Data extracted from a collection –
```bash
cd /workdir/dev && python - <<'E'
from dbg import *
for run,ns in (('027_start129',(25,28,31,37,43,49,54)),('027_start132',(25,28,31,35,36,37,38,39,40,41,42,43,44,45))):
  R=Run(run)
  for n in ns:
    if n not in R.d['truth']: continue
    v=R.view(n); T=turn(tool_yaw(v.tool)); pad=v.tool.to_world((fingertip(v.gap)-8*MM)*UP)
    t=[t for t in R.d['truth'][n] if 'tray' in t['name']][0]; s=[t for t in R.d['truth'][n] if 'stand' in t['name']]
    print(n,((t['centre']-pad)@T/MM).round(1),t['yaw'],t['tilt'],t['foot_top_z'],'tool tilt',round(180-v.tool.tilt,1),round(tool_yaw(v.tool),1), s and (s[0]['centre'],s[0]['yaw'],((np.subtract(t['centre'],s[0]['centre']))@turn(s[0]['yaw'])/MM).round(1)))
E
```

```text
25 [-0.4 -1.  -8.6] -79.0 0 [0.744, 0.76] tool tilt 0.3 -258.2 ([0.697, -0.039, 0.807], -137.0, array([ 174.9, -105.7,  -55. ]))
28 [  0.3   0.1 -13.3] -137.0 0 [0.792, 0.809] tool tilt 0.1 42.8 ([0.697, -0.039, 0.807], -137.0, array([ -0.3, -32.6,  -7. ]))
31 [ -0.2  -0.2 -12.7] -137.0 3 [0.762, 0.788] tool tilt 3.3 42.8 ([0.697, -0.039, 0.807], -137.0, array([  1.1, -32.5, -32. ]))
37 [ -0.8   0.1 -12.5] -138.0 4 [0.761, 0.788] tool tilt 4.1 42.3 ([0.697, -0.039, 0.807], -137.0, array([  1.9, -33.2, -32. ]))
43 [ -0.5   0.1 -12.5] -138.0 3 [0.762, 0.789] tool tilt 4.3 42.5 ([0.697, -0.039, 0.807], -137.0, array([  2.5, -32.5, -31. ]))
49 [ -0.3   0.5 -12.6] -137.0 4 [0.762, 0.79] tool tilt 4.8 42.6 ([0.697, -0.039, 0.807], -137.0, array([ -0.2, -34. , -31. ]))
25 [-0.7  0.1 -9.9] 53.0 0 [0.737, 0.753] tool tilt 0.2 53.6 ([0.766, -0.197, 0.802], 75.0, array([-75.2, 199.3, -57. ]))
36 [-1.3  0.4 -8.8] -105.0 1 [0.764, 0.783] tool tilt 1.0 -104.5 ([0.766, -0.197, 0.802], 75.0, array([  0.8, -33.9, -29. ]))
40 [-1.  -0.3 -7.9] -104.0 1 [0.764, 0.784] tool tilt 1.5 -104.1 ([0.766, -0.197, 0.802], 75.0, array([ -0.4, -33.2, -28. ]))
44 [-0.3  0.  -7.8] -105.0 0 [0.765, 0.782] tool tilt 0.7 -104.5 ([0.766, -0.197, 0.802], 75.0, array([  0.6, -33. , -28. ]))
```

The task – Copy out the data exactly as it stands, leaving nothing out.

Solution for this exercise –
```bash
cd /workdir/dev && python - <<'E'
from dbg import *
for run,ns in (('027_start129',(25,28,31,37,43,49,54)),('027_start132',(25,28,31,35,36,37,38,39,40,41,42,43,44,45))):
  R=Run(run)
  for n in ns:
    if n not in R.d['truth']: continue
    v=R.view(n); T=turn(tool_yaw(v.tool)); pad=v.tool.to_world((fingertip(v.gap)-8*MM)*UP)
    t=[t for t in R.d['truth'][n] if 'tray' in t['name']][0]; s=[t for t in R.d['truth'][n] if 'stand' in t['name']]
    print(n,((t['centre']-pad)@T/MM).round(1),t['yaw'],t['tilt'],t['foot_top_z'],'tool tilt',round(180-v.tool.tilt,1),round(tool_yaw(v.tool),1), s and (s[0]['centre'],s[0]['yaw'],((np.subtract(t['centre'],s[0]['centre']))@turn(s[0]['yaw'])/MM).round(1)))
E
```

```text
25 [-0.4 -1.  -8.6] -79.0 0 [0.744, 0.76] tool tilt 0.3 -258.2 ([0.697, -0.039, 0.807], -137.0, array([ 174.9, -105.7,  -55. ]))
28 [  0.3   0.1 -13.3] -137.0 0 [0.792, 0.809] tool tilt 0.1 42.8 ([0.697, -0.039, 0.807], -137.0, array([ -0.3, -32.6,  -7. ]))
31 [ -0.2  -0.2 -12.7] -137.0 3 [0.762, 0.788] tool tilt 3.3 42.8 ([0.697, -0.039, 0.807], -137.0, array([  1.1, -32.5, -32. ]))
37 [ -0.8   0.1 -12.5] -138.0 4 [0.761, 0.788] tool tilt 4.1 42.3 ([0.697, -0.039, 0.807], -137.0, array([  1.9, -33.2, -32. ]))
43 [ -0.5   0.1 -12.5] -138.0 3 [0.762, 0.789] tool tilt 4.3 42.5 ([0.697, -0.039, 0.807], -137.0, array([  2.5, -32.5, -31. ]))
49 [ -0.3   0.5 -12.6] -137.0 4 [0.762, 0.79] tool tilt 4.8 42.6 ([0.697, -0.039, 0.807], -137.0, array([ -0.2, -34. , -31. ]))
25 [-0.7  0.1 -9.9] 53.0 0 [0.737, 0.753] tool tilt 0.2 53.6 ([0.766, -0.197, 0.802], 75.0, array([-75.2, 199.3, -57. ]))
36 [-1.3  0.4 -8.8] -105.0 1 [0.764, 0.783] tool tilt 1.0 -104.5 ([0.766, -0.197, 0.802], 75.0, array([  0.8, -33.9, -29. ]))
40 [-1.  -0.3 -7.9] -104.0 1 [0.764, 0.784] tool tilt 1.5 -104.1 ([0.766, -0.197, 0.802], 75.0, array([ -0.4, -33.2, -28. ]))
44 [-0.3  0.  -7.8] -105.0 0 [0.765, 0.782] tool tilt 0.7 -104.5 ([0.766, -0.197, 0.802], 75.0, array([  0.6, -33. , -28. ]))
```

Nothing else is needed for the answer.